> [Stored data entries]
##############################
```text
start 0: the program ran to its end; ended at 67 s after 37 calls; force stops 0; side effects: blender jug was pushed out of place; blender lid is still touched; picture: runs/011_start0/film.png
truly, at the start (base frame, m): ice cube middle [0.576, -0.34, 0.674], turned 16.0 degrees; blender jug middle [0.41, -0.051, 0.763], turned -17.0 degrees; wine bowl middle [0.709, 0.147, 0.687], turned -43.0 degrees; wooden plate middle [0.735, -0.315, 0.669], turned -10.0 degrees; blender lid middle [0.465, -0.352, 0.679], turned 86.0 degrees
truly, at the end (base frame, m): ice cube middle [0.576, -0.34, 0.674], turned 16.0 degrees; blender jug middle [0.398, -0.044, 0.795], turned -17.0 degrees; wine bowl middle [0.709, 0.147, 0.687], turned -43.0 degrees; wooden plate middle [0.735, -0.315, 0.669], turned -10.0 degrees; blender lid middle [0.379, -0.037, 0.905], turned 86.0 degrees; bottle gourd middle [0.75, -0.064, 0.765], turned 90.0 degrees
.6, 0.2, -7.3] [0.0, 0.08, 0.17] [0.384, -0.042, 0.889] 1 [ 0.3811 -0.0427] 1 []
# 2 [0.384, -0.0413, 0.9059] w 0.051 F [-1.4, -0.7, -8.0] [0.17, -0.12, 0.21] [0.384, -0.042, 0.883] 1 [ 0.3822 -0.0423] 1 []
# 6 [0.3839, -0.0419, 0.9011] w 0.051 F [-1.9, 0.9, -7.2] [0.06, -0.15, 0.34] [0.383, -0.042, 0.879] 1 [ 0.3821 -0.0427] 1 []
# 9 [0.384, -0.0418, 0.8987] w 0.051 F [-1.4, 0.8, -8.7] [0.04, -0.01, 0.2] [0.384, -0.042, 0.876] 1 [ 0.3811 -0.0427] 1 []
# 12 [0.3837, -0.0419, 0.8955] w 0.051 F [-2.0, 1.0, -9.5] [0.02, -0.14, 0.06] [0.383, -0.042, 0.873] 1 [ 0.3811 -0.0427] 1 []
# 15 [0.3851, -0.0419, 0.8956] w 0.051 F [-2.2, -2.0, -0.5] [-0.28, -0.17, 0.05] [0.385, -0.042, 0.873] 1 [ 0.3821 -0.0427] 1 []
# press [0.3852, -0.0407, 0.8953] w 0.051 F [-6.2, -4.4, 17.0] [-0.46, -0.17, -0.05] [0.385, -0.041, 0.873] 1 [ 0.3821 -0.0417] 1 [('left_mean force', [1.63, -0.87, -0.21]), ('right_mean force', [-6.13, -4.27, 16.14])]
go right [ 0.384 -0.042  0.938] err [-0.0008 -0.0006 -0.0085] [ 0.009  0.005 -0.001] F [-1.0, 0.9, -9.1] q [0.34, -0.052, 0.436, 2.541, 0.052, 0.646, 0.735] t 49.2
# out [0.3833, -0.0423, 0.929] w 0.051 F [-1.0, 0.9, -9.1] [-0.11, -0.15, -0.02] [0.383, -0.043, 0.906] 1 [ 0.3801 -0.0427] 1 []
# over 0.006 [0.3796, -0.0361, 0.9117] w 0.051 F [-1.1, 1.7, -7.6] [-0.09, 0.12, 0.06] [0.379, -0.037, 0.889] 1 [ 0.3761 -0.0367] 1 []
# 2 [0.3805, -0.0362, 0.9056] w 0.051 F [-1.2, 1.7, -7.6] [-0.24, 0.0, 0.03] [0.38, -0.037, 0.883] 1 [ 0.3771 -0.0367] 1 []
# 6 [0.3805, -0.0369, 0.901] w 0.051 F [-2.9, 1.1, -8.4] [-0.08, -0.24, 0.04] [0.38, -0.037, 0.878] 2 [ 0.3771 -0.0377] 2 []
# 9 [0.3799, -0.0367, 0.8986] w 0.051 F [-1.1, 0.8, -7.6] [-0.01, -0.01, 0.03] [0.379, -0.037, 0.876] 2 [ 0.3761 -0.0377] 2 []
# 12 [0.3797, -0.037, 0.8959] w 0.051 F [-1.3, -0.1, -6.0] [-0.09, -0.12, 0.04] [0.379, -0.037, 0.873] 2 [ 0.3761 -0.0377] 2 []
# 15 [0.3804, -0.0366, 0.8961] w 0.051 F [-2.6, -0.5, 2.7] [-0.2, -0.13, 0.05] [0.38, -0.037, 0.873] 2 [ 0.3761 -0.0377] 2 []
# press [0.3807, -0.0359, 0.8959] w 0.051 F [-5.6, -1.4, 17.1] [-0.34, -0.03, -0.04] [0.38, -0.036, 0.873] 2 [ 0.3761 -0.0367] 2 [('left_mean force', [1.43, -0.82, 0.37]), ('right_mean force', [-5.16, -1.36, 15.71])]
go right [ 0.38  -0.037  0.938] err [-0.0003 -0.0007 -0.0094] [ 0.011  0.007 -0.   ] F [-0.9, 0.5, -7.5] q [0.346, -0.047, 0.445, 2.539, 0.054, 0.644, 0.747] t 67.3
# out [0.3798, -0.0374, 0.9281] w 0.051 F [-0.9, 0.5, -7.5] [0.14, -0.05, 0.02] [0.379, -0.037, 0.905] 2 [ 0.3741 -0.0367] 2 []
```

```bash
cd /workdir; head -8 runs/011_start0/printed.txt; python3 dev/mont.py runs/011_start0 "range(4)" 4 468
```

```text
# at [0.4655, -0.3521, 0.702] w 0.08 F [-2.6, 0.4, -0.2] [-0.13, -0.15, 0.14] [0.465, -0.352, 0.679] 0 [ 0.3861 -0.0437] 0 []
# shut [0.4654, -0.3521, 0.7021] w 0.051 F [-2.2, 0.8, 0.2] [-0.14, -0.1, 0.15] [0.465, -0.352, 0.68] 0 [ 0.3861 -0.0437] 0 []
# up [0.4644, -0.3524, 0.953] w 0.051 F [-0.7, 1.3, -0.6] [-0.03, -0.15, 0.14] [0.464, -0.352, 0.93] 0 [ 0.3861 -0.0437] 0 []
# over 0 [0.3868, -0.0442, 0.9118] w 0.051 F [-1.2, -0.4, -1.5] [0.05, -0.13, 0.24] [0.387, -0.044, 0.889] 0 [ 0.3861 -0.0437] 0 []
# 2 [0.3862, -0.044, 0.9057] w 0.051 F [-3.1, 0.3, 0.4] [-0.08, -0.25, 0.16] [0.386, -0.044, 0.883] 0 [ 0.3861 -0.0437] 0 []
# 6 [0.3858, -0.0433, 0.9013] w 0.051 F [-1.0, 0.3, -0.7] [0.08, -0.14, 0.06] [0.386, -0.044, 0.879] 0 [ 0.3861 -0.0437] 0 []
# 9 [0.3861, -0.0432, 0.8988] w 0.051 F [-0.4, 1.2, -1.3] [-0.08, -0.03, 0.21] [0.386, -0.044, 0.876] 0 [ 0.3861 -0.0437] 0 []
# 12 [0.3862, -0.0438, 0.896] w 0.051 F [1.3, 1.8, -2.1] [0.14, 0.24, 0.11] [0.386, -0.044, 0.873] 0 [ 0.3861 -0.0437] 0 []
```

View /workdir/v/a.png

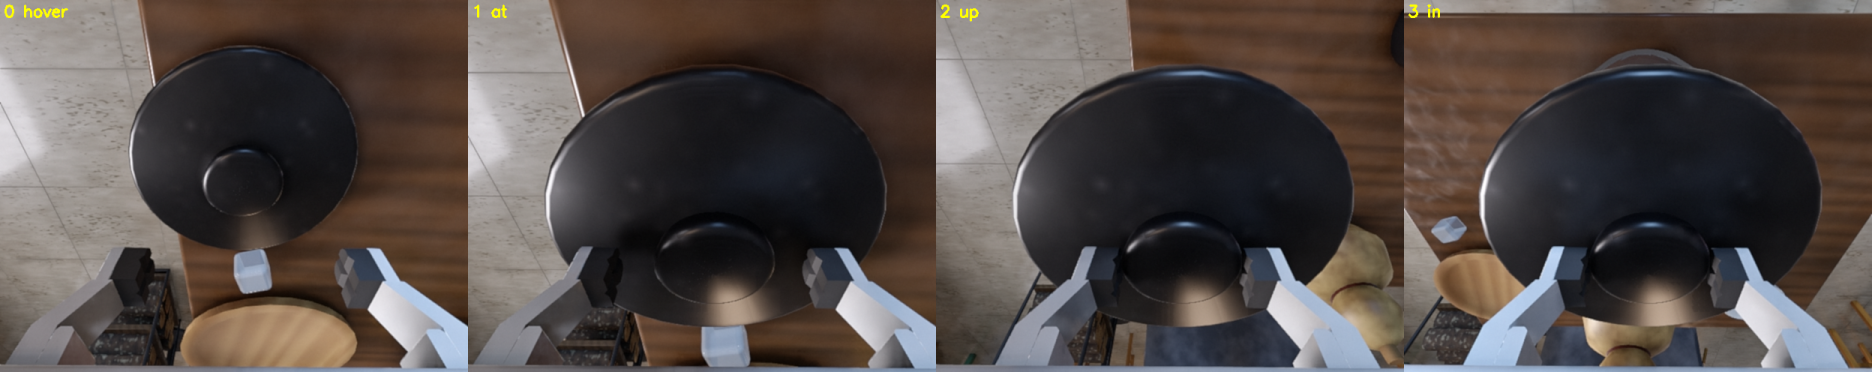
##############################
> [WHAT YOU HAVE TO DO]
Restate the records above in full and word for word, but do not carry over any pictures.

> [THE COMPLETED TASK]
```text
start 0: the program ran to its end; ended at 67 s after 37 calls; force stops 0; side effects: blender jug was pushed out of place; blender lid is still touched; picture: runs/011_start0/film.png
truly, at the start (base frame, m): ice cube middle [0.576, -0.34, 0.674], turned 16.0 degrees; blender jug middle [0.41, -0.051, 0.763], turned -17.0 degrees; wine bowl middle [0.709, 0.147, 0.687], turned -43.0 degrees; wooden plate middle [0.735, -0.315, 0.669], turned -10.0 degrees; blender lid middle [0.465, -0.352, 0.679], turned 86.0 degrees
truly, at the end (base frame, m): ice cube middle [0.576, -0.34, 0.674], turned 16.0 degrees; blender jug middle [0.398, -0.044, 0.795], turned -17.0 degrees; wine bowl middle [0.709, 0.147, 0.687], turned -43.0 degrees; wooden plate middle [0.735, -0.315, 0.669], turned -10.0 degrees; blender lid middle [0.379, -0.037, 0.905], turned 86.0 degrees; bottle gourd middle [0.75, -0.064, 0.765], turned 90.0 degrees
.6, 0.2, -7.3] [0.0, 0.08, 0.17] [0.384, -0.042, 0.889] 1 [ 0.3811 -0.0427] 1 []
# 2 [0.384, -0.0413, 0.9059] w 0.051 F [-1.4, -0.7, -8.0] [0.17, -0.12, 0.21] [0.384, -0.042, 0.883] 1 [ 0.3822 -0.0423] 1 []
# 6 [0.3839, -0.0419, 0.9011] w 0.051 F [-1.9, 0.9, -7.2] [0.06, -0.15, 0.34] [0.383, -0.042, 0.879] 1 [ 0.3821 -0.0427] 1 []
# 9 [0.384, -0.0418, 0.8987] w 0.051 F [-1.4, 0.8, -8.7] [0.04, -0.01, 0.2] [0.384, -0.042, 0.876] 1 [ 0.3811 -0.0427] 1 []
# 12 [0.3837, -0.0419, 0.8955] w 0.051 F [-2.0, 1.0, -9.5] [0.02, -0.14, 0.06] [0.383, -0.042, 0.873] 1 [ 0.3811 -0.0427] 1 []
# 15 [0.3851, -0.0419, 0.8956] w 0.051 F [-2.2, -2.0, -0.5] [-0.28, -0.17, 0.05] [0.385, -0.042, 0.873] 1 [ 0.3821 -0.0427] 1 []
# press [0.3852, -0.0407, 0.8953] w 0.051 F [-6.2, -4.4, 17.0] [-0.46, -0.17, -0.05] [0.385, -0.041, 0.873] 1 [ 0.3821 -0.0417] 1 [('left_mean force', [1.63, -0.87, -0.21]), ('right_mean force', [-6.13, -4.27, 16.14])]
go right [ 0.384 -0.042  0.938] err [-0.0008 -0.0006 -0.0085] [ 0.009  0.005 -0.001] F [-1.0, 0.9, -9.1] q [0.34, -0.052, 0.436, 2.541, 0.052, 0.646, 0.735] t 49.2
# out [0.3833, -0.0423, 0.929] w 0.051 F [-1.0, 0.9, -9.1] [-0.11, -0.15, -0.02] [0.383, -0.043, 0.906] 1 [ 0.3801 -0.0427] 1 []
# over 0.006 [0.3796, -0.0361, 0.9117] w 0.051 F [-1.1, 1.7, -7.6] [-0.09, 0.12, 0.06] [0.379, -0.037, 0.889] 1 [ 0.3761 -0.0367] 1 []
# 2 [0.3805, -0.0362, 0.9056] w 0.051 F [-1.2, 1.7, -7.6] [-0.24, 0.0, 0.03] [0.38, -0.037, 0.883] 1 [ 0.3771 -0.0367] 1 []
# 6 [0.3805, -0.0369, 0.901] w 0.051 F [-2.9, 1.1, -8.4] [-0.08, -0.24, 0.04] [0.38, -0.037, 0.878] 2 [ 0.3771 -0.0377] 2 []
# 9 [0.3799, -0.0367, 0.8986] w 0.051 F [-1.1, 0.8, -7.6] [-0.01, -0.01, 0.03] [0.379, -0.037, 0.876] 2 [ 0.3761 -0.0377] 2 []
# 12 [0.3797, -0.037, 0.8959] w 0.051 F [-1.3, -0.1, -6.0] [-0.09, -0.12, 0.04] [0.379, -0.037, 0.873] 2 [ 0.3761 -0.0377] 2 []
# 15 [0.3804, -0.0366, 0.8961] w 0.051 F [-2.6, -0.5, 2.7] [-0.2, -0.13, 0.05] [0.38, -0.037, 0.873] 2 [ 0.3761 -0.0377] 2 []
# press [0.3807, -0.0359, 0.8959] w 0.051 F [-5.6, -1.4, 17.1] [-0.34, -0.03, -0.04] [0.38, -0.036, 0.873] 2 [ 0.3761 -0.0367] 2 [('left_mean force', [1.43, -0.82, 0.37]), ('right_mean force', [-5.16, -1.36, 15.71])]
go right [ 0.38  -0.037  0.938] err [-0.0003 -0.0007 -0.0094] [ 0.011  0.007 -0.   ] F [-0.9, 0.5, -7.5] q [0.346, -0.047, 0.445, 2.539, 0.054, 0.644, 0.747] t 67.3
# out [0.3798, -0.0374, 0.9281] w 0.051 F [-0.9, 0.5, -7.5] [0.14, -0.05, 0.02] [0.379, -0.037, 0.905] 2 [ 0.3741 -0.0367] 2 []
```

```bash
cd /workdir; head -8 runs/011_start0/printed.txt; python3 dev/mont.py runs/011_start0 "range(4)" 4 468
```

```text
# at [0.4655, -0.3521, 0.702] w 0.08 F [-2.6, 0.4, -0.2] [-0.13, -0.15, 0.14] [0.465, -0.352, 0.679] 0 [ 0.3861 -0.0437] 0 []
# shut [0.4654, -0.3521, 0.7021] w 0.051 F [-2.2, 0.8, 0.2] [-0.14, -0.1, 0.15] [0.465, -0.352, 0.68] 0 [ 0.3861 -0.0437] 0 []
# up [0.4644, -0.3524, 0.953] w 0.051 F [-0.7, 1.3, -0.6] [-0.03, -0.15, 0.14] [0.464, -0.352, 0.93] 0 [ 0.3861 -0.0437] 0 []
# over 0 [0.3868, -0.0442, 0.9118] w 0.051 F [-1.2, -0.4, -1.5] [0.05, -0.13, 0.24] [0.387, -0.044, 0.889] 0 [ 0.3861 -0.0437] 0 []
# 2 [0.3862, -0.044, 0.9057] w 0.051 F [-3.1, 0.3, 0.4] [-0.08, -0.25, 0.16] [0.386, -0.044, 0.883] 0 [ 0.3861 -0.0437] 0 []
# 6 [0.3858, -0.0433, 0.9013] w 0.051 F [-1.0, 0.3, -0.7] [0.08, -0.14, 0.06] [0.386, -0.044, 0.879] 0 [ 0.3861 -0.0437] 0 []
# 9 [0.3861, -0.0432, 0.8988] w 0.051 F [-0.4, 1.2, -1.3] [-0.08, -0.03, 0.21] [0.386, -0.044, 0.876] 0 [ 0.3861 -0.0437] 0 []
# 12 [0.3862, -0.0438, 0.896] w 0.051 F [1.3, 1.8, -2.1] [0.14, 0.24, 0.11] [0.386, -0.044, 0.873] 0 [ 0.3861 -0.0437] 0 []
```

View /workdir/v/a.png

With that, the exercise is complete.